Small Town, Big Mystery

Chapter Six: Ghost Trails

Ms. Fannon stood still as an anvil, her breath held in, attempting even to keep her hazel eyes in place. She was positioned along the side of Sir Ipswich’s house, wedged in-between the brick wall and a thick cedar hedgerow that ran the entire length of the Victorian mansion. The sound of his muttering grew louder and she caught wind of something about investments and the Orient. For a brief second she saw the hem of his khaki shorts and his sandals before his voice trailed away as he walked into his flower garden. Knowing this was her chance, Ms. Fannon crouched down, shoved open the basement window, and slid into the house.

The drop was the exact height she had expected, but she had expected an uncomfortable distance, and she collapsed when she hit the ground. Grumbling as she returned  to her feet, she found herself in a large, unfinished basement filled with dozens of racing cycles from Sir Ipswich’s youth. (The baron had been a local hero in his youth, once placing third in the Tour de Giro in Italy. Lincolnshire’s annual race now bore his name.) She reached up to slide the window closed and made her way up a staircase which took her directly into the unused servant’s kitchen. Ms. Fannon was on a mission, and she had only 20 minutes until Sir Ipswich came in from his morning rounds of the flower garden. She was loosely familiar with the house’s layout (she always snooped about at cocktail parties), and raced through a maze of rooms and then up a spiral staircase to Sir Ipswich’s study at the top on the mansion’s turret.

The study looked as you’d expect a pompous, arrogant, wormlike aristocrat’s study to look, so it needs no description. She set to work at once, pilfering his drawers and notebooks for anything to do with Herr Hansel. The old woman worked at a furious pace, but after 10 minutes she still had not found anything of interest. She peered out the window to check on Ipswich’s whereabouts and could not see him in the garden below. Perfect, that fool must still be back in the hot house. At just that moment, she heard footsteps coming up the stairwell. Panicked, she grabbed all the loose files on the desk, spun open the window and tossed them out, then leapt behind a leopard print loveseat that angled out from the room’s only corner. Seconds later, Sir Ipswich waltzed into the room, but as he crossed the threshold a cool feeling overtook him (he had a cyclist’s intuition) and he tensed.

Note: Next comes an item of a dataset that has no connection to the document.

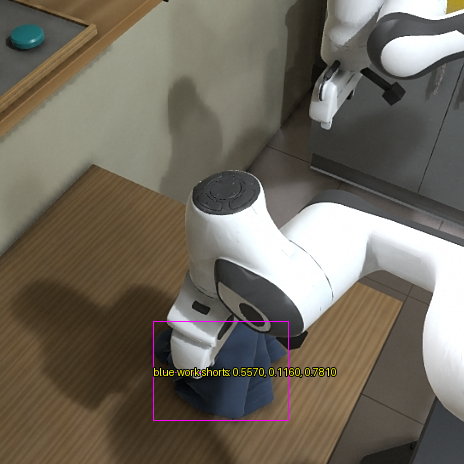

“Who’s in here?” he whispered. Ms. Fannon was squatted, motionless, and could feel the dull edge of her knife digging into her thigh. “I’m armed!” he whispered, this time a bit louder, but no less timid.

Without thinking, Ms. Fannon stood up. “Admit it! You killed Herr Hansel!”

Ipswich was stunned. “Ms. Fannon! I… What… In the name of the Queen Mother, what business have you here!?”

Sylvan Hamburger/Argosy

“Sir, I have grounds to believe you are responsible for the murder of Herr Hansel. I’ve been privy to some conversations between yourself and Landon. Do not attempt to deny it!” Her hand felt the hilt of her knife below her dress.

“Murder!? Ms. Fannon, I’m afraid there has been some terrible misunderstanding. I was deeply saddened by Herr Hansel’s death. He was … my business partner.”

Ms. Fannon was incredulous. “And what business would that be? And what does my boy Landon have to do with this?”

“Ms. Fannon, I can assure you, I had no involvement in Herr Hansel’s death. Now please, leave my home!”

“Monty, answer my question. I tell you, I too am armed.” Ipswich began to back towards the stairwell. “Monty! If  you were not involved, then please explain this business of yours.”

Her eyes bore down on him with a power she didn’t know she possessed. “We… we… sold flowers together, in Germany. He had the contacts, I had the flowers. The petals of certain flowers, if properly pressed, are extremely valuable to the German aristocracy.”

“And Landon!? What of the boy?”

“Please, forgive me Ms. Fannon. We sold dahlias of the rarest variety, the most exquisite I’ve ever seen. We sold the dahlias from your garden.”